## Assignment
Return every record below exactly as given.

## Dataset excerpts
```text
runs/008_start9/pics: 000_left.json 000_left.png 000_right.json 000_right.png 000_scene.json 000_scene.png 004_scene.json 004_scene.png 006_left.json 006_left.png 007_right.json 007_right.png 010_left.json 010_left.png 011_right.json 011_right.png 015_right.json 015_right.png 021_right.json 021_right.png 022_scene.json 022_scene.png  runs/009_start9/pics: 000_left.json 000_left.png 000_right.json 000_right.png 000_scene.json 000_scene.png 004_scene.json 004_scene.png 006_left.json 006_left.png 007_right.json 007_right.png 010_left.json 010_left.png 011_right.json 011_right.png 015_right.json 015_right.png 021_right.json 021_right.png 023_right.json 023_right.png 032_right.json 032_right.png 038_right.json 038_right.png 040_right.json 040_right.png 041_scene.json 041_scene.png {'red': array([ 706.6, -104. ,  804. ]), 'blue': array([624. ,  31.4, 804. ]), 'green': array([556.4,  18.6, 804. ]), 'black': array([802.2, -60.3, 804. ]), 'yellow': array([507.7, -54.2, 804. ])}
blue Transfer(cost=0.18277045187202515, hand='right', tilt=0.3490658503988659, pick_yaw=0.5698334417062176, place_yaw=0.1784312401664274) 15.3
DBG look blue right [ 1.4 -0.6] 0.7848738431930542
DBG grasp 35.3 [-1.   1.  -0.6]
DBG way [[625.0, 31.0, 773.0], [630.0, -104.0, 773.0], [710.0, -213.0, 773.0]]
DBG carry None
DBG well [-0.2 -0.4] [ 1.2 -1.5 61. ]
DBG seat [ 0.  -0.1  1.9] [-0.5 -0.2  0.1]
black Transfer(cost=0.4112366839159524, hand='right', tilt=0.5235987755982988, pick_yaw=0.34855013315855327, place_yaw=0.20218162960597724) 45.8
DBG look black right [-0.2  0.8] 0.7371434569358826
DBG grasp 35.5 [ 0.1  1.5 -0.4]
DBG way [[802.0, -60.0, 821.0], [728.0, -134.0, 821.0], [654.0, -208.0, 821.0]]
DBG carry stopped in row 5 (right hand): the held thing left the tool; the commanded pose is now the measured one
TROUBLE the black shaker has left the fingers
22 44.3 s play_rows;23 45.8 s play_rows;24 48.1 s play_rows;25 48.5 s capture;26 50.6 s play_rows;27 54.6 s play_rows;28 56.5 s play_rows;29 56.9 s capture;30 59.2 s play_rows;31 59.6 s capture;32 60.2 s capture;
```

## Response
```text
runs/008_start9/pics: 000_left.json 000_left.png 000_right.json 000_right.png 000_scene.json 000_scene.png 004_scene.json 004_scene.png 006_left.json 006_left.png 007_right.json 007_right.png 010_left.json 010_left.png 011_right.json 011_right.png 015_right.json 015_right.png 021_right.json 021_right.png 022_scene.json 022_scene.png  runs/009_start9/pics: 000_left.json 000_left.png 000_right.json 000_right.png 000_scene.json 000_scene.png 004_scene.json 004_scene.png 006_left.json 006_left.png 007_right.json 007_right.png 010_left.json 010_left.png 011_right.json 011_right.png 015_right.json 015_right.png 021_right.json 021_right.png 023_right.json 023_right.png 032_right.json 032_right.png 038_right.json 038_right.png 040_right.json 040_right.png 041_scene.json 041_scene.png {'red': array([ 706.6, -104. ,  804. ]), 'blue': array([624. ,  31.4, 804. ]), 'green': array([556.4,  18.6, 804. ]), 'black': array([802.2, -60.3, 804. ]), 'yellow': array([507.7, -54.2, 804. ])}
blue Transfer(cost=0.18277045187202515, hand='right', tilt=0.3490658503988659, pick_yaw=0.5698334417062176, place_yaw=0.1784312401664274) 15.3
DBG look blue right [ 1.4 -0.6] 0.7848738431930542
DBG grasp 35.3 [-1.   1.  -0.6]
DBG way [[625.0, 31.0, 773.0], [630.0, -104.0, 773.0], [710.0, -213.0, 773.0]]
DBG carry None
DBG well [-0.2 -0.4] [ 1.2 -1.5 61. ]
DBG seat [ 0.  -0.1  1.9] [-0.5 -0.2  0.1]
black Transfer(cost=0.4112366839159524, hand='right', tilt=0.5235987755982988, pick_yaw=0.34855013315855327, place_yaw=0.20218162960597724) 45.8
DBG look black right [-0.2  0.8] 0.7371434569358826
DBG grasp 35.5 [ 0.1  1.5 -0.4]
DBG way [[802.0, -60.0, 821.0], [728.0, -134.0, 821.0], [654.0, -208.0, 821.0]]
DBG carry stopped in row 5 (right hand): the held thing left the tool; the commanded pose is now the measured one
TROUBLE the black shaker has left the fingers
22 44.3 s play_rows;23 45.8 s play_rows;24 48.1 s play_rows;25 48.5 s capture;26 50.6 s play_rows;27 54.6 s play_rows;28 56.5 s play_rows;29 56.9 s capture;30 59.2 s play_rows;31 59.6 s capture;32 60.2 s capture;
```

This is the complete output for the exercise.